Vielleicht, weil Josef und Maria und all die anderen Syrer unter dem Generalverdacht stehen, Al-Kaida-Terroristen zu sein, und wenn nicht bei uns Bomben legen zu wollen, so doch in der Absicht zu kommen, schamlos unser Sozialsystem auszunützen, prüfen die verschiedensten internationalen und nationalen Institutionen in mehr als einer Handvoll weiterer Verfahren, ob die Not denn tatsächlich so groß ist, dass man für die Betroffenen einen Platz im eigenen Stall suchen sollte.

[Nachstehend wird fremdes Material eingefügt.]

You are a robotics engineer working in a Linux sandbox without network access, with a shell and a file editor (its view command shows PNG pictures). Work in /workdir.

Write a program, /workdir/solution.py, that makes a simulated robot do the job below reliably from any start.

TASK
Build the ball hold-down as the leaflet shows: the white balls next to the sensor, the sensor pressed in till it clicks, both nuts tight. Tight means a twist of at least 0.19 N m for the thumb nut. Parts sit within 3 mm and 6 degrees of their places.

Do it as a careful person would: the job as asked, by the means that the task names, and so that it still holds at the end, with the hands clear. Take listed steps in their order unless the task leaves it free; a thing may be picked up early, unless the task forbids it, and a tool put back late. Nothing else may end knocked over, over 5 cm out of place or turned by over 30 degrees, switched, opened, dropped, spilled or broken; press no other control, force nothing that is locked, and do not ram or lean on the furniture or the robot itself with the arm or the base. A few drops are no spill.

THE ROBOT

Monitor rechnet mit Verfahrensdauern von bis zu zwei Jahren: Der Tod muss ein Bürokrat sein – und in Deutschland hat er wohl seine Lehre absolviert.
Es ist eine Schande für ein reiches Land wie die BRD, dass es sich gegenüber den Flüchtlingen hartherziger verhält als der hartherzigste Wirt in den so beliebten Krippenspielen zur Herbergssuche. Es ist eine doppelte Schande für ein Land, das sich auf christliche Werte beruft, aber Barmherzigkeit und Nächstenliebe so mit den Füßen tritt. Es scheint leicht, Versprechungen zu machen. Und noch leichter, Ausreden zu finden, wenn dann wirklich jemand an der Tür klopft.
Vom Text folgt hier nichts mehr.